Counting integral matrices with a given characteristic polynomial (Q2736865)

Let \(P\) be a monic polynomial of degree \(n\geq 2\), with integral coefficients, which is irreducible over the rationals. Consider the number, say \(N_r\), of integral \(n\times n\) matrices of (Euclidean) norm at most \(r\), with \(P\) as their characteristic polynomial. It was proved in a paper of \textit{A. Eskin}, \textit{S. Mozes} and the present author [Ann. Math. (2) 143, 253-299 (1996; Zbl 0852.11054)] that, as \(r\to\infty\), \(N_r/r^{n(n- 1)/2}\) converges to a positive constant; we denote the constant by \(c_p\).

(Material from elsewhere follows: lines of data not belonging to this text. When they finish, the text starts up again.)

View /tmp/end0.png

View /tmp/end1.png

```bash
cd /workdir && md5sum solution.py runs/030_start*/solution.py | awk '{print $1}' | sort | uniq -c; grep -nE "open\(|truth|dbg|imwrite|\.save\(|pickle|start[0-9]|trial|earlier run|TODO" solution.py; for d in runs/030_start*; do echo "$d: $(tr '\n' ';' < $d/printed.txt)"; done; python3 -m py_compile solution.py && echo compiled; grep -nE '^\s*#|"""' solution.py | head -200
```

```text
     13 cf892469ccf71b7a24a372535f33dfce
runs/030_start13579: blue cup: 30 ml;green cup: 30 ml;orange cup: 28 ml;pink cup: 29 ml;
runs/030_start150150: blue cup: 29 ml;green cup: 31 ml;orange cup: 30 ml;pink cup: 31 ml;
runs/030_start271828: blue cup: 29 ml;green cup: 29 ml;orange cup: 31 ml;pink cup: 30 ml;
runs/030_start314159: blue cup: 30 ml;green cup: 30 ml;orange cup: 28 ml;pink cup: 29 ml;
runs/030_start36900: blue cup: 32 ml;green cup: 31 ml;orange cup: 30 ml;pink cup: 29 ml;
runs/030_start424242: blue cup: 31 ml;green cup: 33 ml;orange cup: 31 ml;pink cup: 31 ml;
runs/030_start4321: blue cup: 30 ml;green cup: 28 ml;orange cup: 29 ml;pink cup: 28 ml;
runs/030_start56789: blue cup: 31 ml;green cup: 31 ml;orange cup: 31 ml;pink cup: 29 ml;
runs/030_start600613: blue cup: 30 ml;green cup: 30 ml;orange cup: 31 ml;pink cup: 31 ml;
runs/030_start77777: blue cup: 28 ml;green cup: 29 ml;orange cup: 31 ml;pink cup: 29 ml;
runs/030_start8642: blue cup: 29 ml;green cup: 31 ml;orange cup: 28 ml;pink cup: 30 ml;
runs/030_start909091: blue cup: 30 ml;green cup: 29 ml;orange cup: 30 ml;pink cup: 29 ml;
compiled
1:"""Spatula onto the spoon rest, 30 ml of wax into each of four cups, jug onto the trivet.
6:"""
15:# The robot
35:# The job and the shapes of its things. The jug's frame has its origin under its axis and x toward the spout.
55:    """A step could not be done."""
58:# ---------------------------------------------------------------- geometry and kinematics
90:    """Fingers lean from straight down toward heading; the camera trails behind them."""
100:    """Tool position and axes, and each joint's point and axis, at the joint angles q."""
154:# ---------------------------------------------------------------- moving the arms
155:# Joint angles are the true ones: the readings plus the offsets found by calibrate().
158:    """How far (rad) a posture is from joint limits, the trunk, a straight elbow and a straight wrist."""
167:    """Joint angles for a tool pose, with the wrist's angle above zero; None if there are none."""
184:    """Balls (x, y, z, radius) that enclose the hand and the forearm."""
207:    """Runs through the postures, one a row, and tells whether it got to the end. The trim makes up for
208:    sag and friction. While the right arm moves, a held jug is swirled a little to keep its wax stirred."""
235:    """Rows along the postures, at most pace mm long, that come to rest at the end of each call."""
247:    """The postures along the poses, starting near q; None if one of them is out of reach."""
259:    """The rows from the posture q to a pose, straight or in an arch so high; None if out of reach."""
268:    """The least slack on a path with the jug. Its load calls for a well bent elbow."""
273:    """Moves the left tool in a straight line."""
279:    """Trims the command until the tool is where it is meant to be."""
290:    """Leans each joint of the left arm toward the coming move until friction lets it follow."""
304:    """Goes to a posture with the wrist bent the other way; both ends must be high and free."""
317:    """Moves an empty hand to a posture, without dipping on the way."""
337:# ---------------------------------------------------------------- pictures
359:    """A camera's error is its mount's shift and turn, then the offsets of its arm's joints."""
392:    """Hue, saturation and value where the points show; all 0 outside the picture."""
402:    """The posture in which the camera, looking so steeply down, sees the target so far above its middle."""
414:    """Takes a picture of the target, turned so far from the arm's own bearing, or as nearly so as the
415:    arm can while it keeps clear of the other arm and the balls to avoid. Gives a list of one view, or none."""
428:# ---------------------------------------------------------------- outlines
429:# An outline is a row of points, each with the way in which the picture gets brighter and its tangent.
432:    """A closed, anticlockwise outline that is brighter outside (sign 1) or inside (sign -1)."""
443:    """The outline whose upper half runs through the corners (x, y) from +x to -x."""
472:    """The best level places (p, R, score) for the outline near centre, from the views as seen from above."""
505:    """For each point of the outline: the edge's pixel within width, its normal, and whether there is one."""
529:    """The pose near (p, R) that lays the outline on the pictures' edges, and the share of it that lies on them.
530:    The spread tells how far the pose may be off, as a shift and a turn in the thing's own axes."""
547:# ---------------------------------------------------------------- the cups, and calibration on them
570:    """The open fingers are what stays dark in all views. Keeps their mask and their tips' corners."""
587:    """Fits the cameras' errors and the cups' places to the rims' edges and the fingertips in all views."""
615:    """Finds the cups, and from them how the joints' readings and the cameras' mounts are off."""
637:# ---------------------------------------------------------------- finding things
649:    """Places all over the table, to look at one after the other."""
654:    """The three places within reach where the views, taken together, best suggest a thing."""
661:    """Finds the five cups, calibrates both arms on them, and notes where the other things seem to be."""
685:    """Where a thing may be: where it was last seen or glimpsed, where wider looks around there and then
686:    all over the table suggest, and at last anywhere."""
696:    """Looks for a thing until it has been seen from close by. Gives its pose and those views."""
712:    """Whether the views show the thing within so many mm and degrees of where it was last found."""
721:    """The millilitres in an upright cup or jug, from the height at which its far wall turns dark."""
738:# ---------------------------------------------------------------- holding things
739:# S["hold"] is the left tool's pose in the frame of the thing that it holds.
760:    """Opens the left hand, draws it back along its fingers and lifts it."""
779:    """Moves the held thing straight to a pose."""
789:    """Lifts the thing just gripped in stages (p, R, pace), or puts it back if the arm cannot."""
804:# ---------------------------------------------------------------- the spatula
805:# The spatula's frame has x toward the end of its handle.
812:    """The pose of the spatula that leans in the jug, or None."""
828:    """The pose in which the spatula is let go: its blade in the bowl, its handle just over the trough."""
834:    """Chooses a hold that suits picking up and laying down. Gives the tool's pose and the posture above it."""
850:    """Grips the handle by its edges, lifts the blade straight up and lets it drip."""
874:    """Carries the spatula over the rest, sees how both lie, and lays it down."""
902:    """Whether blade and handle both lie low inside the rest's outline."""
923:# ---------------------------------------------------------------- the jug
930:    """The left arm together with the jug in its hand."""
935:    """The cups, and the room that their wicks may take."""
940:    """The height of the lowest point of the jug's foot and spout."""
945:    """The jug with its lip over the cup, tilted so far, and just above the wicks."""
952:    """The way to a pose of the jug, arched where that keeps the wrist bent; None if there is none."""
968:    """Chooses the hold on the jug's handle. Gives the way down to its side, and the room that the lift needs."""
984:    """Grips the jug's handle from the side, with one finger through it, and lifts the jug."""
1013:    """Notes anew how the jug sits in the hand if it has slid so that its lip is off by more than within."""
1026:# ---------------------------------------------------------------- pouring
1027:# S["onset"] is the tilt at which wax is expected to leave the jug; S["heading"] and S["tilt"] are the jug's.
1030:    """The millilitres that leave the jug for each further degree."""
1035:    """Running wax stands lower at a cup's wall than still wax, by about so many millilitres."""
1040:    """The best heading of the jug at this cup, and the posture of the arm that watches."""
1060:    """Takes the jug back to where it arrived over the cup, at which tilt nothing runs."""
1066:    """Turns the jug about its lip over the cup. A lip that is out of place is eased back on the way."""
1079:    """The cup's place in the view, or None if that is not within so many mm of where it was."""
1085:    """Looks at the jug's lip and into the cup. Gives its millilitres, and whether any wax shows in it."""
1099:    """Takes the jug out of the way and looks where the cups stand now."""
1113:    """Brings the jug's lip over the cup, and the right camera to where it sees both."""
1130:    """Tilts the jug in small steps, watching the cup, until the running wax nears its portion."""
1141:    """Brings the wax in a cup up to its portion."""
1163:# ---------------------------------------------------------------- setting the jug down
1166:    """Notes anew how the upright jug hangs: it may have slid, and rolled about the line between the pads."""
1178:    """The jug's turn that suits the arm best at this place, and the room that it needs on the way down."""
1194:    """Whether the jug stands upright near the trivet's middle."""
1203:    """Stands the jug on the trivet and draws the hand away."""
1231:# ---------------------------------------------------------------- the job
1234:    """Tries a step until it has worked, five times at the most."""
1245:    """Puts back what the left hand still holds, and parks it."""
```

In the present paper, the author gives a simpler and somewhat more direct proof of this assertion. The argument follows a different route from a certain point onward, using the author's earlier results on the distribution of polynomial-like trajectories on homogeneous spaces [Duke Math. J. 75, 711-732 (1994; Zbl 0818.22005)].NEWLINENEWLINENEWLINEThe author also gives an explicit formula for the constant \(c_P\) in terms of some well-known number-theoretic quantities associated with the polynomial \(P\) (too elaborate to be reproduced here), generalizing a formula obtained in the above mentioned paper of Eskin et al. under certain additional conditions on \(P\).